写真:今回リサーチに訪れたペットショップ「PETCO」ブルックリン・パークスロープ店のドッグフードのコーナー。

写真:オレンジやロイヤルブルーといった目立つ色を使いながらも、アーストーンな落ち着いた雰囲気が漂う様々なメーカーのドッグフードのパッケージ。

写真:各社トリート(骨など)のパッケージ。

写真:白が基調のウェル・グッズ(Well & good)のシャンプー、サプリメント、トリートのパッケージ。モダン系、シンプル系のインテリアを好む家の中にあっても邪魔にならないパッケージを採用している。

写真:ペット製品にもオーガニックの波が。リサイクル素材でコンポーザブルなパッケージを提唱するアースレイテッド(earth rated)のWaste Bag Dispenser (排泄物袋)。

写真:メイドインUSA、オールナチュラル、人間の食品と同じクオリティのドッグフードを提唱するスポットファームズ(spot farms)のパッケージ。
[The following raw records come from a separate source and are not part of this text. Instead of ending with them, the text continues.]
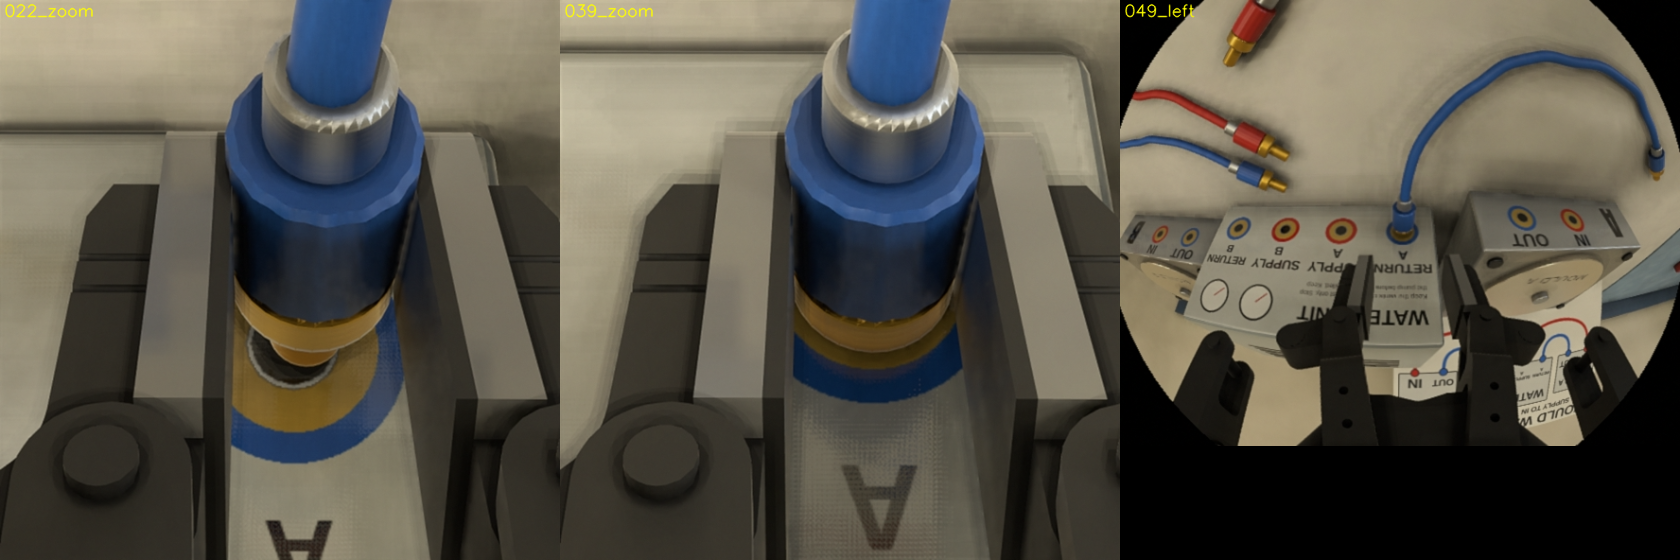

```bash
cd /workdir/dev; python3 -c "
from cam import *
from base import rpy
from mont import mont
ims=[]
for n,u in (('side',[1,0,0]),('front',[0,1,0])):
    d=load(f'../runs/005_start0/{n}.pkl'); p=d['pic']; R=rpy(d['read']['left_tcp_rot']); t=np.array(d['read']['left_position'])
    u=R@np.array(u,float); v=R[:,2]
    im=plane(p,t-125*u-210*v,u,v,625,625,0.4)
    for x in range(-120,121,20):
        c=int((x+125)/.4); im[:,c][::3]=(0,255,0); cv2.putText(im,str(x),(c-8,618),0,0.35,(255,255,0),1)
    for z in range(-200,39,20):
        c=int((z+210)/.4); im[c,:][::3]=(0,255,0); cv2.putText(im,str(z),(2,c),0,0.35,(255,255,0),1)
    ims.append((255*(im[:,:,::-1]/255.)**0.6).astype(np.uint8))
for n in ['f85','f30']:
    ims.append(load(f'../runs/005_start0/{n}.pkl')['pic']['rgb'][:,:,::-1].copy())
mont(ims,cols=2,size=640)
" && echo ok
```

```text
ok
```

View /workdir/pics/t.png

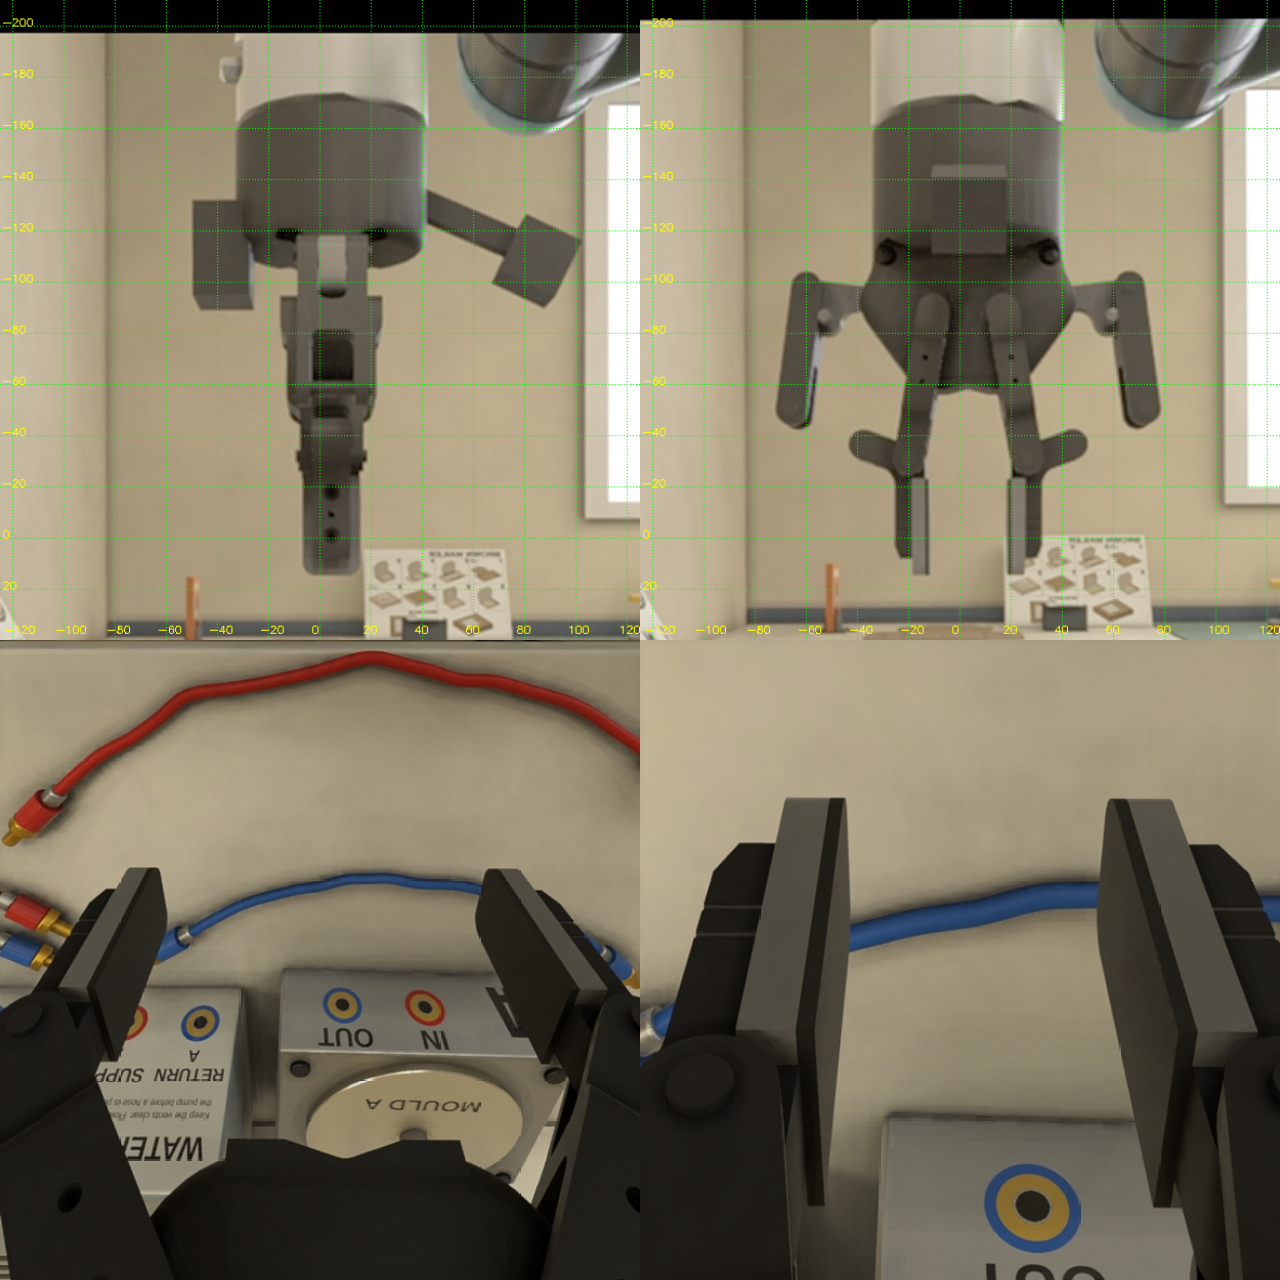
今回の取材で、ペット業界にも安全性の高い食品や、リサイクル素材、オーガニックの波が広がっていることを知りました。パッケージングに至っては、色合いは随分整ってきましたが、新しいパッケージはまだまだ開発の余地があるというのが印象です。そんな中、フレッシュなマーケティングとプロモーションで注目を浴びていたのがマックス・ボーンです。ペットは家族。人間と差別(区別)しない、ヒューマンクオリティの商品開発は、ライフスタイルにマッチするペット用品の開発は、ペット業界の未来の要になっていくと思われます。